Now streaming on Prime Video, this new look at the life and work of the late Canadian comedian is more of a joyful celebration than a hard-hitting documentary.

But why not? John Candy: I Like Me may get a little repetitive and obvious in its overlong runtime, but mostly it’s a sweet, affectionate and appealing tribute that perfectly matches its subject.

“I wish I had bad things to say about him,” Bill Murray jokes in the opening interview, which makes it clear right off the hop that this film, from director Colin Hanks and producer Ryan Reynolds, is not going to be some scandal-mongering, tell-all exposé.

In talking-head interviews with Aykroyd, Catherine O’Hara, Andrea Martin, Eugene Levy, Martin Short, Steve Martin and others, as well as John’s family members and friends, we see a gifted and generous actor, a beloved husband and father, and a proud, loyal Canuck.

More than that, we get a sense of a man who was kind to waiters and drivers and fans and people he would only meet for a few minutes.

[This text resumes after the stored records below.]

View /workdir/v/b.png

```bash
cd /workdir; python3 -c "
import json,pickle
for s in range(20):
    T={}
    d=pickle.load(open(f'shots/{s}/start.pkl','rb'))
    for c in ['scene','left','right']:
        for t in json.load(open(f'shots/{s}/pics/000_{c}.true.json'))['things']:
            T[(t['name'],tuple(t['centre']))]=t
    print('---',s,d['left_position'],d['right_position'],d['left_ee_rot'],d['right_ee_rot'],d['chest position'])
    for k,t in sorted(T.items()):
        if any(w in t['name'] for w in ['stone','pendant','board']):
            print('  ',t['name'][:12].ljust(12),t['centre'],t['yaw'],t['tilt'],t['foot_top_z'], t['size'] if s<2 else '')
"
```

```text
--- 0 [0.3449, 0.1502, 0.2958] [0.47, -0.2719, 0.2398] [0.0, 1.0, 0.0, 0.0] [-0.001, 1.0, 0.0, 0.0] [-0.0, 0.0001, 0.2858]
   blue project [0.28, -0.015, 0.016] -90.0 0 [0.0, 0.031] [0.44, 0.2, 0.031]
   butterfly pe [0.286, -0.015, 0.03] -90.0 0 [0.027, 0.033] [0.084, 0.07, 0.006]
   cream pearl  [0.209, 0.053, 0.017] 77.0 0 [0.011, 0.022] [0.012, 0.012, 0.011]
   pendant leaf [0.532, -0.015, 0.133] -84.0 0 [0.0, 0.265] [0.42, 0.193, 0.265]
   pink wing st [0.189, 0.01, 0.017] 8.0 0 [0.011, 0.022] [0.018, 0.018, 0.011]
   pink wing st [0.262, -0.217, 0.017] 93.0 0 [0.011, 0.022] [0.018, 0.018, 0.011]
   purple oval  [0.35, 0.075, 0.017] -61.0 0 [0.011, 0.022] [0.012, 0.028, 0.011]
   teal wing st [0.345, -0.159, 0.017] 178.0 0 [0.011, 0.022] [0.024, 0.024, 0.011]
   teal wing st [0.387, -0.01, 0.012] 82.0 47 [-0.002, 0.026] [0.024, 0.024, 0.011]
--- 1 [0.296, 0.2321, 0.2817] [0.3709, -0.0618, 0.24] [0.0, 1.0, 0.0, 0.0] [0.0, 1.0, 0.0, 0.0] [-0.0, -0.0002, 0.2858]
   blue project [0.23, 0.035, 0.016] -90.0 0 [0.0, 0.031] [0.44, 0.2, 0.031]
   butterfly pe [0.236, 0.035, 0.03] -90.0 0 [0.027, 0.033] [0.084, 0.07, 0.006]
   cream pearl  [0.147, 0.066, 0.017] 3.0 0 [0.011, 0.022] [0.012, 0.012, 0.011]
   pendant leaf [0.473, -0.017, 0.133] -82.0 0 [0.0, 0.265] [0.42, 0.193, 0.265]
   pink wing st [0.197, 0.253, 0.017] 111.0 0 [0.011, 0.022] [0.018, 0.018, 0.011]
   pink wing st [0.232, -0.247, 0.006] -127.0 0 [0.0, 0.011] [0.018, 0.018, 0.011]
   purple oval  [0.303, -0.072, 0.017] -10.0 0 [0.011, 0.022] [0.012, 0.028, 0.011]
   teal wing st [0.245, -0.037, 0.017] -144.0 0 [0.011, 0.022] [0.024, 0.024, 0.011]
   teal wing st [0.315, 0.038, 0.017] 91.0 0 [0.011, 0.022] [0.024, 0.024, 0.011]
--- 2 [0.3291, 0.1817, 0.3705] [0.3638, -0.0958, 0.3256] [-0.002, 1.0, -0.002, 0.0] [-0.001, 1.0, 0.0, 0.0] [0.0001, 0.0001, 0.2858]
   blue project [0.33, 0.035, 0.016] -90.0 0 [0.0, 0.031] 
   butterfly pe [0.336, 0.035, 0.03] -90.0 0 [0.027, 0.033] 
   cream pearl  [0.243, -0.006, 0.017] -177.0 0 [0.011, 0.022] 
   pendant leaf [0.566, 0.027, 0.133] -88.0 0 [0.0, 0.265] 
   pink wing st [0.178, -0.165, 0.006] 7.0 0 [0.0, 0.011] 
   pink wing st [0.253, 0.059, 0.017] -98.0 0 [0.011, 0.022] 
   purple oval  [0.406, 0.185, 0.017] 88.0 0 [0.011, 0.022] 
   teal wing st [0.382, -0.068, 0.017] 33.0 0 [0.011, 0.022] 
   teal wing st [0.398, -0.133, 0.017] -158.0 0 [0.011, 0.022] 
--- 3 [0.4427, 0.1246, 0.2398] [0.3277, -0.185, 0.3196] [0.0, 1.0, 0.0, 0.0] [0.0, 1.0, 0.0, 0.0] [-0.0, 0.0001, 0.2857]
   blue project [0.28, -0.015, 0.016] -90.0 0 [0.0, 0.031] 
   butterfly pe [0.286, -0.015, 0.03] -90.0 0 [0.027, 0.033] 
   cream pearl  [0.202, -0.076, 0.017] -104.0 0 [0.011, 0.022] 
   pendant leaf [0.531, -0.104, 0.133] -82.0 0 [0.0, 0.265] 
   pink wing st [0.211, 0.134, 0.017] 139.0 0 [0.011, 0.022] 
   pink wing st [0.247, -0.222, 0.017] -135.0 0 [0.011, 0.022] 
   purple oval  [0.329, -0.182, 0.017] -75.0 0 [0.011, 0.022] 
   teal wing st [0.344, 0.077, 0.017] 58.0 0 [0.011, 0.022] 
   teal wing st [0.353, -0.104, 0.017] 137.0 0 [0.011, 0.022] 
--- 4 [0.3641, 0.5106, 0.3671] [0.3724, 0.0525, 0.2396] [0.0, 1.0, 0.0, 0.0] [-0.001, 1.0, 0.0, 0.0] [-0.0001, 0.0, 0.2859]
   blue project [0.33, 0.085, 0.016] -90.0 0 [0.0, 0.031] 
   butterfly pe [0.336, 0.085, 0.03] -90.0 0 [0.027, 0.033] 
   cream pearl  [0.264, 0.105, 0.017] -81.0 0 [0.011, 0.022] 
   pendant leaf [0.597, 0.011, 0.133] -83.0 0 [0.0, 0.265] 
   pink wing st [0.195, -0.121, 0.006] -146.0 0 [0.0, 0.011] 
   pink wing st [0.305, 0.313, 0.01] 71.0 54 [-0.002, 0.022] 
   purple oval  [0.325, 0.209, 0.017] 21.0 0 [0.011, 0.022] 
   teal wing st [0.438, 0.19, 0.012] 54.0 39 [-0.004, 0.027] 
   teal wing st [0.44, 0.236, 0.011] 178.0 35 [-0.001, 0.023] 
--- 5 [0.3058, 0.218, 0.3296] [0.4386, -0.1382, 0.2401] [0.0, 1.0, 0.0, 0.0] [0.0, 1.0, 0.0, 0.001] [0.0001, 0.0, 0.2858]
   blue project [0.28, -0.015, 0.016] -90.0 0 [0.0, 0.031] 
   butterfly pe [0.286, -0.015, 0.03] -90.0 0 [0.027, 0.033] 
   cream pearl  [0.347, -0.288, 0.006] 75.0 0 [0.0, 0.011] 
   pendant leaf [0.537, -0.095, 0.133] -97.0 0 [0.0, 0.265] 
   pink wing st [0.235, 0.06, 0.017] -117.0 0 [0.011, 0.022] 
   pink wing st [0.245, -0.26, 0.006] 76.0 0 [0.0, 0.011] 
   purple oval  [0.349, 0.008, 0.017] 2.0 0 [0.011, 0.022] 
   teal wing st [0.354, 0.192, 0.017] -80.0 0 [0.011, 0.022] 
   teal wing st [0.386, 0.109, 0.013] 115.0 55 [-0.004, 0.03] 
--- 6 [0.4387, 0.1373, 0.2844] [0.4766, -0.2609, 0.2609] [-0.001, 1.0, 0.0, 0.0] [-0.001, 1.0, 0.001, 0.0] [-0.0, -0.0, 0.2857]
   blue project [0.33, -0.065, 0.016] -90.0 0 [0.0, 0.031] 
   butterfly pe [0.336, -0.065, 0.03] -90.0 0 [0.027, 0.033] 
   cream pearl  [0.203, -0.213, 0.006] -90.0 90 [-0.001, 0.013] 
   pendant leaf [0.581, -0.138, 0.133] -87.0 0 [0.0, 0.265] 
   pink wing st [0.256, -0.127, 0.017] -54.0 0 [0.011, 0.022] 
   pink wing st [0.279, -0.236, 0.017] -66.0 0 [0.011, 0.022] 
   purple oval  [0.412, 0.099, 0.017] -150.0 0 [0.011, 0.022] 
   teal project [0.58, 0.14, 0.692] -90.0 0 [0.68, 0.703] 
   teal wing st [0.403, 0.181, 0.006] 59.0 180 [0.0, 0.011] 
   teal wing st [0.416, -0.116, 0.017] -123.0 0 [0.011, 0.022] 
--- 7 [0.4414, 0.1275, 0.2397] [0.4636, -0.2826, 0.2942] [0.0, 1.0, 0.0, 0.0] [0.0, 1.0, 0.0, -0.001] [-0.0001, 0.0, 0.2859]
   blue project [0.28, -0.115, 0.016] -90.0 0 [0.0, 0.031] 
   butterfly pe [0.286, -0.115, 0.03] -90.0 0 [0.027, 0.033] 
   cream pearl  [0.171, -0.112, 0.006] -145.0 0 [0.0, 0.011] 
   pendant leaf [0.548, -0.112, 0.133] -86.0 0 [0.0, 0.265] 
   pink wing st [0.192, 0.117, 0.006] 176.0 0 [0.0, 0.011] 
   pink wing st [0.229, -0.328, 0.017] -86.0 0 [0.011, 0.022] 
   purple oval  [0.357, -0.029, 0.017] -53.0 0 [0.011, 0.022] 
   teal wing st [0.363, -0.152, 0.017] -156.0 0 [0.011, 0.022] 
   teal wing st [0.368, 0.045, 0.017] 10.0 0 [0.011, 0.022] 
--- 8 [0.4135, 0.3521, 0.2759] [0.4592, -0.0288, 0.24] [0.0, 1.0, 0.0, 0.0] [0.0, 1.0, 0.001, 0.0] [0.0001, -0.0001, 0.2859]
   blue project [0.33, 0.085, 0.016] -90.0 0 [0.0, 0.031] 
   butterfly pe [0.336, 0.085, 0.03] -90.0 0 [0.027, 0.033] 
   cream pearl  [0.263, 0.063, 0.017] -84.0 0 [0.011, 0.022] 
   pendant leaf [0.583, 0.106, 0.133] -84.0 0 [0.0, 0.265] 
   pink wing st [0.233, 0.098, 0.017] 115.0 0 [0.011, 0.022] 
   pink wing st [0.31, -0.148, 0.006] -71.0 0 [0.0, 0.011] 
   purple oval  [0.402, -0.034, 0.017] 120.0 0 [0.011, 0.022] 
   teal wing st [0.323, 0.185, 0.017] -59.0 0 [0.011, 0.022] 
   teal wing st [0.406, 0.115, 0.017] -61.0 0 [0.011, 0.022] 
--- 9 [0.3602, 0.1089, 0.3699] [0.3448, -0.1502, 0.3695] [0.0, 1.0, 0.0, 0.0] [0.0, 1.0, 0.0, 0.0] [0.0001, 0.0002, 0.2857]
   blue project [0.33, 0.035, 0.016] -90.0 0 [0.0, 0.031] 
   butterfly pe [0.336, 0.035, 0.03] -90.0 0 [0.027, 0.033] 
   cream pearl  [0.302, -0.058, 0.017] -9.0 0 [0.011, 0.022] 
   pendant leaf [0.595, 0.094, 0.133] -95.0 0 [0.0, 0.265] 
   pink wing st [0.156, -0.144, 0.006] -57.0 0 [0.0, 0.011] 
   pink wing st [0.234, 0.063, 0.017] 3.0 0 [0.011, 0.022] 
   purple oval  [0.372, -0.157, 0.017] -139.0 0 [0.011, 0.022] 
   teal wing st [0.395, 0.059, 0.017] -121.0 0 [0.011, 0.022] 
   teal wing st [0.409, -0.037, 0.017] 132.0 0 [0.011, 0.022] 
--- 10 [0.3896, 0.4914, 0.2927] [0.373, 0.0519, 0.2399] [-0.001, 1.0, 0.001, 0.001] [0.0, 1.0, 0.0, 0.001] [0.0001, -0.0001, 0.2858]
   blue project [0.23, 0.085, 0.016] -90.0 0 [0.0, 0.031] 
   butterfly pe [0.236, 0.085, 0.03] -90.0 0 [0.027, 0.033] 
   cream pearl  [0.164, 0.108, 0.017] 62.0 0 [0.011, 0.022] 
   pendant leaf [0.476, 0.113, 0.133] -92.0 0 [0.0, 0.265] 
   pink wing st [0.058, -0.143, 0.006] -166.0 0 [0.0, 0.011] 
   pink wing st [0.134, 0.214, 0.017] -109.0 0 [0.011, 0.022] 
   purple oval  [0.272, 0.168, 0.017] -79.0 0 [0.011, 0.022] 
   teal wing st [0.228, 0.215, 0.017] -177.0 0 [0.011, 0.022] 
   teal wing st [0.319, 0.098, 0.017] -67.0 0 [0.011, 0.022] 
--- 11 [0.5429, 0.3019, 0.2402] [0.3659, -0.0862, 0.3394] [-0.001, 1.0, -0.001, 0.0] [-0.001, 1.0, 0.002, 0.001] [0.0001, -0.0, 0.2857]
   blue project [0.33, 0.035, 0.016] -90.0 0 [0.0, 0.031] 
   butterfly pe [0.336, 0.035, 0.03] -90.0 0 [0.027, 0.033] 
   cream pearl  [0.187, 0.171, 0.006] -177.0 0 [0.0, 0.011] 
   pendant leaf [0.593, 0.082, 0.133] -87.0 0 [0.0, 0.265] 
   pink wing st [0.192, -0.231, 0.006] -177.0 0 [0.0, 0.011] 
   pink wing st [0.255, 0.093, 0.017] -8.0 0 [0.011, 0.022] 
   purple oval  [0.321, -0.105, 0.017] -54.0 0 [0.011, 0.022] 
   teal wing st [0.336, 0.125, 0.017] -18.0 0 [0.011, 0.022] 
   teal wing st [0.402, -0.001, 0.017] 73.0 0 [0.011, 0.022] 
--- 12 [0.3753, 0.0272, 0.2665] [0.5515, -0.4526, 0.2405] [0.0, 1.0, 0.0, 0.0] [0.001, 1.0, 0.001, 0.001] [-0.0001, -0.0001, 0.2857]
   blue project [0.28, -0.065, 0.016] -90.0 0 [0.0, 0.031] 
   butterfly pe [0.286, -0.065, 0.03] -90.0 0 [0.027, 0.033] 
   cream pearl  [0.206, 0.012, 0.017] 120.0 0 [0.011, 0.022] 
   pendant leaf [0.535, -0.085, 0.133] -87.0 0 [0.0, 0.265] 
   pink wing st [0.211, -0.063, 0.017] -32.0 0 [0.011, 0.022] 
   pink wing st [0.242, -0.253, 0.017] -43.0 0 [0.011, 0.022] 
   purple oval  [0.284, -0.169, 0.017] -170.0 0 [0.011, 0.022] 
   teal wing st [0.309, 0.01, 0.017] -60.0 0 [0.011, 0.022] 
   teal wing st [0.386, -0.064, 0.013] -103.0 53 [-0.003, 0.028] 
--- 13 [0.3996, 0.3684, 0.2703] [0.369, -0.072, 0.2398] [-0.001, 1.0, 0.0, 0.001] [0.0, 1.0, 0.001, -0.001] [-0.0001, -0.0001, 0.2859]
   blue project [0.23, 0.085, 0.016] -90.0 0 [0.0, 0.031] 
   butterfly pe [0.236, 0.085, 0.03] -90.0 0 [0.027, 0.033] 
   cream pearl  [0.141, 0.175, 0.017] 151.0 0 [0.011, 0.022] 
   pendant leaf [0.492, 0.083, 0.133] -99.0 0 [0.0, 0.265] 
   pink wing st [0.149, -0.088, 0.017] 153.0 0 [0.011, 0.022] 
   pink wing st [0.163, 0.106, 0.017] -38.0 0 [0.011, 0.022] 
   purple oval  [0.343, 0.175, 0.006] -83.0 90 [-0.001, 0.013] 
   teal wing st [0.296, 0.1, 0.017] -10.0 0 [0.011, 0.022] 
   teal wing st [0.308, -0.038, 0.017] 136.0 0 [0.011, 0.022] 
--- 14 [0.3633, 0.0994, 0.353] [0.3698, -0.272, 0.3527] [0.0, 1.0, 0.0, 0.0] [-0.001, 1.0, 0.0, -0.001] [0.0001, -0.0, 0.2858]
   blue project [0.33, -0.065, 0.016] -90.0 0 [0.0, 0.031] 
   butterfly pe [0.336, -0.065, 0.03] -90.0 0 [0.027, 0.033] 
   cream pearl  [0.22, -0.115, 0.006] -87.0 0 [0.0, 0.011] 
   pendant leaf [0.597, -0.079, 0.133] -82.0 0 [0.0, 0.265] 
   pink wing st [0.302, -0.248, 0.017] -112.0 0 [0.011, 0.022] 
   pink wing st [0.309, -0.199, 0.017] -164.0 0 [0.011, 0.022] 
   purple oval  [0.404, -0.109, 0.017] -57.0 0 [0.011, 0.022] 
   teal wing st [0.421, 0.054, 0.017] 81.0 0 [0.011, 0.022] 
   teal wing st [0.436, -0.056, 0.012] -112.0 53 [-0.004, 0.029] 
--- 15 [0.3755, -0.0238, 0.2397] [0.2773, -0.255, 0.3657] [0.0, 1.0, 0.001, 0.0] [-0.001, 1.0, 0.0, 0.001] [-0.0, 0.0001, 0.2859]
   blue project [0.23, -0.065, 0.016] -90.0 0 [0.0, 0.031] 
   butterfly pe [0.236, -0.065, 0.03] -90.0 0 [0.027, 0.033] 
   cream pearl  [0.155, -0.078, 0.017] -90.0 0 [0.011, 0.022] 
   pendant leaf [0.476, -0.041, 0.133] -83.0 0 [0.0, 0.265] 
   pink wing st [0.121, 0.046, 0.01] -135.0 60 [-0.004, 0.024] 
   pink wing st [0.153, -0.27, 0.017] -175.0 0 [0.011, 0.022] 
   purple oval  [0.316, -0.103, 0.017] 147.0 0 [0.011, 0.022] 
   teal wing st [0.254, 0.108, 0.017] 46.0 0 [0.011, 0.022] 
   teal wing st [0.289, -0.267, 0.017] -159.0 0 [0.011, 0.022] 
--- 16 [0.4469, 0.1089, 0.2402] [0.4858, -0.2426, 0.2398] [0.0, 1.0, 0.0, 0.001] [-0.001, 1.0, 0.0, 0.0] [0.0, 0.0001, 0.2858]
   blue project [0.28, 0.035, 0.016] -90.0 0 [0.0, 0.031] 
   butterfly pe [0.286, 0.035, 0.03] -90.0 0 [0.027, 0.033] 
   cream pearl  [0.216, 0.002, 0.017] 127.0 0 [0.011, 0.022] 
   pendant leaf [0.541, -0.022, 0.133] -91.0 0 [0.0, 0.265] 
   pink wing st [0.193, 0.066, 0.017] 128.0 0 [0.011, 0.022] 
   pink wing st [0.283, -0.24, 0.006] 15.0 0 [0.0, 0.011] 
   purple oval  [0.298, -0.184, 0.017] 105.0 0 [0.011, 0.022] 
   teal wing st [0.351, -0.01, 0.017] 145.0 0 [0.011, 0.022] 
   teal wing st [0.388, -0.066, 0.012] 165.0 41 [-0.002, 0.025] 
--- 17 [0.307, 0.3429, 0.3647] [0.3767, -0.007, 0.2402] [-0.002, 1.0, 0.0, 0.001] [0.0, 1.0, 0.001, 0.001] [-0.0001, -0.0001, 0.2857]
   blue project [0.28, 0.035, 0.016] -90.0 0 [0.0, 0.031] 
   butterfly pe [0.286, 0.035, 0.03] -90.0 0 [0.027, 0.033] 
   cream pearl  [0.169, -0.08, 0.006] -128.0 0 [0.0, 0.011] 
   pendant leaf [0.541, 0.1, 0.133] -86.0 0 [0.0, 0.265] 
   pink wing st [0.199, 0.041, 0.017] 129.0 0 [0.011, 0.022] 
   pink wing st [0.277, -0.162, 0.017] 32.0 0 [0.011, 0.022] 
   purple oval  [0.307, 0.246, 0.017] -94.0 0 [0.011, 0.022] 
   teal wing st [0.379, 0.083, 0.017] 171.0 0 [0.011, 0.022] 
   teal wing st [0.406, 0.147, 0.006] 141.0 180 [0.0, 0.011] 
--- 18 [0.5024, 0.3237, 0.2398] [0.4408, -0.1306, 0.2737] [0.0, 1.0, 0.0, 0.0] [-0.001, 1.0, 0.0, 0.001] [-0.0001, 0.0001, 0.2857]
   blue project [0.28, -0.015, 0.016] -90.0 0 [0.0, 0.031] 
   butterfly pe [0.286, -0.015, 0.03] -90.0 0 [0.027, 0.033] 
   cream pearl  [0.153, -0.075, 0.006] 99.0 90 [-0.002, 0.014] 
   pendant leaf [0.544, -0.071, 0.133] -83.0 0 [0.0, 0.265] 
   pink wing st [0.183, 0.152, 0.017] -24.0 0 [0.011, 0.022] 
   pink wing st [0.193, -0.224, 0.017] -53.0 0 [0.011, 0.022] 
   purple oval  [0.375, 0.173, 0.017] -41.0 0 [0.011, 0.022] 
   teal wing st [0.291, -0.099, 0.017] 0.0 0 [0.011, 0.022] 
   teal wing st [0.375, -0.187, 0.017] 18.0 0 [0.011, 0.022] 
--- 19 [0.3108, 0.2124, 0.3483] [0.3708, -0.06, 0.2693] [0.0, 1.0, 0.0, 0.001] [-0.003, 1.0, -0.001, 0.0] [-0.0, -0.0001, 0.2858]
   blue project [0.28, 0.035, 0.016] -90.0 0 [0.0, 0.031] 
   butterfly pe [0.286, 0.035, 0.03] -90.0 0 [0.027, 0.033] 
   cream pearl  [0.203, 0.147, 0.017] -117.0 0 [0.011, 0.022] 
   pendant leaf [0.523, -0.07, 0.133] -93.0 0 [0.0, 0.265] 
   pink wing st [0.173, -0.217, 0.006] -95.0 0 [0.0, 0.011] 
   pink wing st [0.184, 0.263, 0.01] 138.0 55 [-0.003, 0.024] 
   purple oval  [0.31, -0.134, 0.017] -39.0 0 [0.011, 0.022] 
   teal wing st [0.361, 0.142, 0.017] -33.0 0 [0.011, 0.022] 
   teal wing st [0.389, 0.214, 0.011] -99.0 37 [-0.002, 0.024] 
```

Hanks (an actor known for Fargo and Mad Men and director of the Tower Records doc All Things Must Pass) begins with archival footage of Candy’s 1994 funeral in Toronto and then flashes back to another death, that of Candy’s father, Sidney, who died of a heart attack at age 35, on his son’s fifth birthday.

The film suggests that Candy carried the weight of his absent father with him all his life. That early loss imbued him with a need to take care of everyone around him, often before himself.

It also left him with a sense of inevitability: he believed his own time might be short, a feeling that grew on him before his sudden death at age 43.

Through interviews and clips, we learn about Candy’s Toronto childhood in a crowded, cheerful three-generation home and his early jobs as a department-store salesman.

An old friend recalls asking him, “Why would you leave Eaton’s for acting?” But Candy did, of course, at first scraping by with newspaper ads and touring children’s theatre.

Eventually, his comedy pals tricked him into an audition for Second City, the Toronto offshoot of the Chicago-based comedy troupe. And then things really started, especially when the Canadian Second City morphed into SCTV.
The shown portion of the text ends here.